Mohon tunggu...
Aida Rahma Pratiwi
Aida Rahma Pratiwi Mohon Tunggu... Mahasiswa - Mahasiswa Psikologi Universitas Airlangga

Mahasiswa Psikologi Universitas Airlangga

Selanjutnya

Tutup

Ilmu Alam & Tekno

Depresi, Kurang Iman?

4 Juni 2022   20:06 Diperbarui: 4 Juni 2022   20:10 365
+
Laporkan Konten
Laporkan Akun
Kompasiana adalah platform blog. Konten ini menjadi tanggung jawab bloger dan tidak mewakili pandangan redaksi Kompas.
Lihat foto
Ilmu Alam dan Teknologi. Sumber ilustrasi: PEXELS/Anthony

Topik tentang kesehatan mental sekarang menjadi topik yang banyak dibicarakan di media sosial salah satunya adalah topik tentang depresi. Banyak orang mengira bahwa orang yang mengalami depresi adalah orang yang lemah, kurang iman, kurang ibadah, atau kurang dekat dengan Tuhan. Tapi benarkah seperti itu? Benarkah ibadah saja bisa menyelesaikan depresi? Apa itu sebenarnya depresi? Apakah depresi hanya perasaan tak nyaman yang tak kunjung hilang? Faktanya depresi tak mengenal agama atau latar belakang seseorang. Depresi juga bukan hanya sekedar kesedihan atau stress keseharian saja namun depresi merupakan suatu gangguan mental yang serius dan tidak bisa dianggap remeh. Depresi sangat berkaitan dengan kondisi otak seseorang, depresi dalam penelitiannya sering dikaitkan dengan masalah neurotransmitter atau zat kimia dalam otak yang berperan dalam regulasi mood atau suasana hati salah satunya adalah zat neurotransmitter yang bernama serotonin dan norepinephrine. Tak heran depresi masuk dalam kategori gangguan suasana hati atau mood. Depresi juga merupakan gangguan mental dengan prevalensi tertinggi setelah gangguan kecemasan oleh karenanya depresi juga sering dianggap sebagai pilek dalam dunia psikologi klinis dan psikiatri.

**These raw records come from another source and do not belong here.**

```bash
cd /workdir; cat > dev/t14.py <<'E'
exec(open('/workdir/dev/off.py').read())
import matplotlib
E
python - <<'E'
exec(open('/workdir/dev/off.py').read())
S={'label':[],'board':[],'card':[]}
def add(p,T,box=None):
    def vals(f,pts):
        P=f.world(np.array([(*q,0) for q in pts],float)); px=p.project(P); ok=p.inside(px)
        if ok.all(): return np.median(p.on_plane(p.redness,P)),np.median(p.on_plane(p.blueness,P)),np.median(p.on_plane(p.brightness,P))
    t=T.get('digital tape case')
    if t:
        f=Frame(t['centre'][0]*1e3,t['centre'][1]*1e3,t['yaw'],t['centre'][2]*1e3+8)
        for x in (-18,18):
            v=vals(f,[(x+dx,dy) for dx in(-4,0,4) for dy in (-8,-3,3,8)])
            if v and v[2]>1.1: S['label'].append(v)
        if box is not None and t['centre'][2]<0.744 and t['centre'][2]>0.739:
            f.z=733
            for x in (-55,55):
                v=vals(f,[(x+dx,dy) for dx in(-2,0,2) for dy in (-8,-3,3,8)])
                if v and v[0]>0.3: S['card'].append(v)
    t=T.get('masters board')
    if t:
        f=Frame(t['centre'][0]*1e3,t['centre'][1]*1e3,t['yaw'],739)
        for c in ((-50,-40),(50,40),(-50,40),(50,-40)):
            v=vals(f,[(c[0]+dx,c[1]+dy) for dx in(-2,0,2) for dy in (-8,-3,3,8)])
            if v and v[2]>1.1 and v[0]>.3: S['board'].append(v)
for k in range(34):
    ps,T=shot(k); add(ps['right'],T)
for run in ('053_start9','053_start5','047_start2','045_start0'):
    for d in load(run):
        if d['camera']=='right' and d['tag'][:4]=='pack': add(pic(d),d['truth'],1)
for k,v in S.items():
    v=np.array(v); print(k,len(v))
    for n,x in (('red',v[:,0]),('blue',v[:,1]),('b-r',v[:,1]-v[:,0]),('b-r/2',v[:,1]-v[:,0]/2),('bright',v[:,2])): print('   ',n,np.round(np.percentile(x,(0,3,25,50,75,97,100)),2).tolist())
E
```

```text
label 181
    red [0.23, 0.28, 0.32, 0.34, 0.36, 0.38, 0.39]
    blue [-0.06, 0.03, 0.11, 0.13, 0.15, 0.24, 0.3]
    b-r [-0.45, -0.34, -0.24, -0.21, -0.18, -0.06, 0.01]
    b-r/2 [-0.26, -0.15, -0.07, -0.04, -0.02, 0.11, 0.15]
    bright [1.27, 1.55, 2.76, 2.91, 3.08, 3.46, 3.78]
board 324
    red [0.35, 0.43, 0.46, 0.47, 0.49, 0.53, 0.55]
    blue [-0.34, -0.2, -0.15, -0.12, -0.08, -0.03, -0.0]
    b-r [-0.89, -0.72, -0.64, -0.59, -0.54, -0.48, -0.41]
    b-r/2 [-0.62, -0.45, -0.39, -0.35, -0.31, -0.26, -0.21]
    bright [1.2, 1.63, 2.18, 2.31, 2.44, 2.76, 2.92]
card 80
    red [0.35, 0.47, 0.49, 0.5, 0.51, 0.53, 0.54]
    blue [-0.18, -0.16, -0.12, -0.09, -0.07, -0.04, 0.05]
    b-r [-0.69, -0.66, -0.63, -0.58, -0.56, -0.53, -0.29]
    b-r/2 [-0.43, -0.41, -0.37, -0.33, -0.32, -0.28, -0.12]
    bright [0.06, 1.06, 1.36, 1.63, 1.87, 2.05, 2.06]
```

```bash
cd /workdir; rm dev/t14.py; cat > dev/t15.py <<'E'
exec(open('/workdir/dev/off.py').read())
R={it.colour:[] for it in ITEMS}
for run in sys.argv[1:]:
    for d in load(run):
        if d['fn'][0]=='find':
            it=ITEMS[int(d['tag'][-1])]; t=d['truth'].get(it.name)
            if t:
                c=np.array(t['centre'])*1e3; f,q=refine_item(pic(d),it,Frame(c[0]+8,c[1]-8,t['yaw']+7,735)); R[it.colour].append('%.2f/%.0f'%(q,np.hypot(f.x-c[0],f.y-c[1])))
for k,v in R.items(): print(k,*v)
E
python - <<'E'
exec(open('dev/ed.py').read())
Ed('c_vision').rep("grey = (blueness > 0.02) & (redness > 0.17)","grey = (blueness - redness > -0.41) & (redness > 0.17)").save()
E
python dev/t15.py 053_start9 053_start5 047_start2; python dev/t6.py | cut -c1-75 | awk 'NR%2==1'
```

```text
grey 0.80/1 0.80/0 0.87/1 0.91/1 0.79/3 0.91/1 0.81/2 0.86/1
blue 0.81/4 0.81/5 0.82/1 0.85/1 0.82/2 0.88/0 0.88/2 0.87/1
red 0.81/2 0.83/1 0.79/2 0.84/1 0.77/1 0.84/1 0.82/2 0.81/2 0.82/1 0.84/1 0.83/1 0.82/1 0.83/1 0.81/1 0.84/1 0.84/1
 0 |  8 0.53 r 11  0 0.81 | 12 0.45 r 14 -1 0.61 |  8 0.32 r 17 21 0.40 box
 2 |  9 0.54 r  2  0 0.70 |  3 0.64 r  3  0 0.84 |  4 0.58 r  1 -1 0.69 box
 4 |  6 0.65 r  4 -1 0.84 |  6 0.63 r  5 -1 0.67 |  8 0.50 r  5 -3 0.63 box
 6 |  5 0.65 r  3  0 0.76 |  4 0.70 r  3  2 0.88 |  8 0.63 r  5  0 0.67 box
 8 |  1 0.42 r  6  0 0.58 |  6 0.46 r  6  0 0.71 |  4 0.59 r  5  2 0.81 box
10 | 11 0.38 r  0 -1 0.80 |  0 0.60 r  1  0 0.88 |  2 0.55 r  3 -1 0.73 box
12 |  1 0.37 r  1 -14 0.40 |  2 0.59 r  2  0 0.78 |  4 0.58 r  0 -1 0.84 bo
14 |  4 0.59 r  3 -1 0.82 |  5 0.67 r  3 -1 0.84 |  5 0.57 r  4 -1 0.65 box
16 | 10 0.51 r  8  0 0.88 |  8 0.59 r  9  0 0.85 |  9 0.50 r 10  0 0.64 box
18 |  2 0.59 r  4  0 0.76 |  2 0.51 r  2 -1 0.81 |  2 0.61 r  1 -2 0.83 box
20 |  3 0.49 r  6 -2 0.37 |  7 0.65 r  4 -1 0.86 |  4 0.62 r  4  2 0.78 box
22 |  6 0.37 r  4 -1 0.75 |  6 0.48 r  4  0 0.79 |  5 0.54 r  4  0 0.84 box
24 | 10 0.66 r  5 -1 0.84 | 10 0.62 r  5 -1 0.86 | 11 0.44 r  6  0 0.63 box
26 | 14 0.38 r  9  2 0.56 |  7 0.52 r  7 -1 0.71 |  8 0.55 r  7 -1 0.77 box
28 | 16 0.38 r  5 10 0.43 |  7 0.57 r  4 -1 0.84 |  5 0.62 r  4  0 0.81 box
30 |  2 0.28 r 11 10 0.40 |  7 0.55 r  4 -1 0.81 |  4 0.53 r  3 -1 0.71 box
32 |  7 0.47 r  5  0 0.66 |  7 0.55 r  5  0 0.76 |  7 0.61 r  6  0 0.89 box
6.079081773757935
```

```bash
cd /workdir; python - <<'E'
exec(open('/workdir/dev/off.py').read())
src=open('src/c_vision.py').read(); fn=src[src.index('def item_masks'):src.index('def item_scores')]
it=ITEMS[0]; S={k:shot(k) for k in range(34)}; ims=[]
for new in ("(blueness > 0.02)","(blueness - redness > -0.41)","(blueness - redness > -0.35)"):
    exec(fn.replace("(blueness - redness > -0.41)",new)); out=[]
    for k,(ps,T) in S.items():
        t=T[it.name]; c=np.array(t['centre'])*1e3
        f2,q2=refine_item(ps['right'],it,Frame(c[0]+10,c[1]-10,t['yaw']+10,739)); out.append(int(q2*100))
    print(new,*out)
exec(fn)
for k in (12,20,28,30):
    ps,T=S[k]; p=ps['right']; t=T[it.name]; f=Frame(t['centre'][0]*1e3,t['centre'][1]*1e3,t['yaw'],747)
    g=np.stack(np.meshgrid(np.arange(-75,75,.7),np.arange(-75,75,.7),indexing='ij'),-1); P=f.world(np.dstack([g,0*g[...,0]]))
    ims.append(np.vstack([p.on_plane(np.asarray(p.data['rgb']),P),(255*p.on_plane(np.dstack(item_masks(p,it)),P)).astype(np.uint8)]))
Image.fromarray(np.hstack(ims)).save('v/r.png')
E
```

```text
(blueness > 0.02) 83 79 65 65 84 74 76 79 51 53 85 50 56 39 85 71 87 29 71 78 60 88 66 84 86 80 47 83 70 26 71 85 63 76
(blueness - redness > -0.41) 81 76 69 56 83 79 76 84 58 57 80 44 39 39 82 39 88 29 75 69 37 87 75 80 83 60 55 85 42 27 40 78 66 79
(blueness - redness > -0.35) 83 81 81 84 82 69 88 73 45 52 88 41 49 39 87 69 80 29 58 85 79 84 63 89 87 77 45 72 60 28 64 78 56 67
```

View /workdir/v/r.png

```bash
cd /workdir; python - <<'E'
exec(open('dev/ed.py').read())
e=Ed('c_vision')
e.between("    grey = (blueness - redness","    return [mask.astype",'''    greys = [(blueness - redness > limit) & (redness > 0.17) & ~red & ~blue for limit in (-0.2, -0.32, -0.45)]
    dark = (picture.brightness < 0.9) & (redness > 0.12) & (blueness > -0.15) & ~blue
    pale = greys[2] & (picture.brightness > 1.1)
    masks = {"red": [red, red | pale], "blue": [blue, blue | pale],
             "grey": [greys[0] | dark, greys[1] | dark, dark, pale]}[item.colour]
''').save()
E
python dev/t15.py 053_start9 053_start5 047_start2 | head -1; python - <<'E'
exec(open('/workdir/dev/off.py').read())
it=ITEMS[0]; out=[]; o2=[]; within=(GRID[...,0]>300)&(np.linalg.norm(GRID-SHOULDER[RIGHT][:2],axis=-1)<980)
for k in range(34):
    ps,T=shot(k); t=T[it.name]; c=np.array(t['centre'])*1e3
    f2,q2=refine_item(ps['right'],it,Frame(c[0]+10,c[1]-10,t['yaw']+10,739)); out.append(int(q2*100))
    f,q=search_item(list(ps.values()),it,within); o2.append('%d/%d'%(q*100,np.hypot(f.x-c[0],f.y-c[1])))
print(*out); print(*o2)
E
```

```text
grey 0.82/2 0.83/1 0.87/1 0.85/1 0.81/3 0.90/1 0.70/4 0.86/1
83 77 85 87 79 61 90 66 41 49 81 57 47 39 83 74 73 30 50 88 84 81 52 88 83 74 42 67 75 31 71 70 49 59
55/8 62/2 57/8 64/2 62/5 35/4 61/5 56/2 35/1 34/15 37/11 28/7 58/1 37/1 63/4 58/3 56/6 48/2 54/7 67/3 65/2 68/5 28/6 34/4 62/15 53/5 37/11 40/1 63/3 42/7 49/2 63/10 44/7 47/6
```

Jauh sebelum berkembangnya teknologi pencitraan otak yang digunakan pada penelitian dalam ilmu neurosains atau ilmu saraf, gangguan mental memang sering dikaitkan dengan kepercayaan agama dan hal hal yang bersifat mistis. Namun seiring dengan berkembangnya ilmu neurosains kita tahu bahwa hal tersebut tidaklah benar. Stigma bahwa gangguan mental merupakan karma buruk atau terkait dengan hal mistis tidaklah benar. Sejatinya pandangan tentang depresi sudah ada sejak zaman dahulu kala. Depresi sendiri sejatinya sudah ada sejak zaman dulu dan bahkan catatan tentang depresi sudah ditemukan pada tulisan Hipocrates pada abad kelima sebelum masehi. Bahkan ilmuwan muslim terkenal Ibnu Sina atau lebih dikenal dengan Avicenna sudah membahas tentang depresi pada karyanya The Canon of Medicine (Bahasa Arab, al-Qnn f al-ibb) di tahun 1025. Jadi yang mitos sering beredar bahwa depresi hanya penyakit gen z tentulah tidak benar.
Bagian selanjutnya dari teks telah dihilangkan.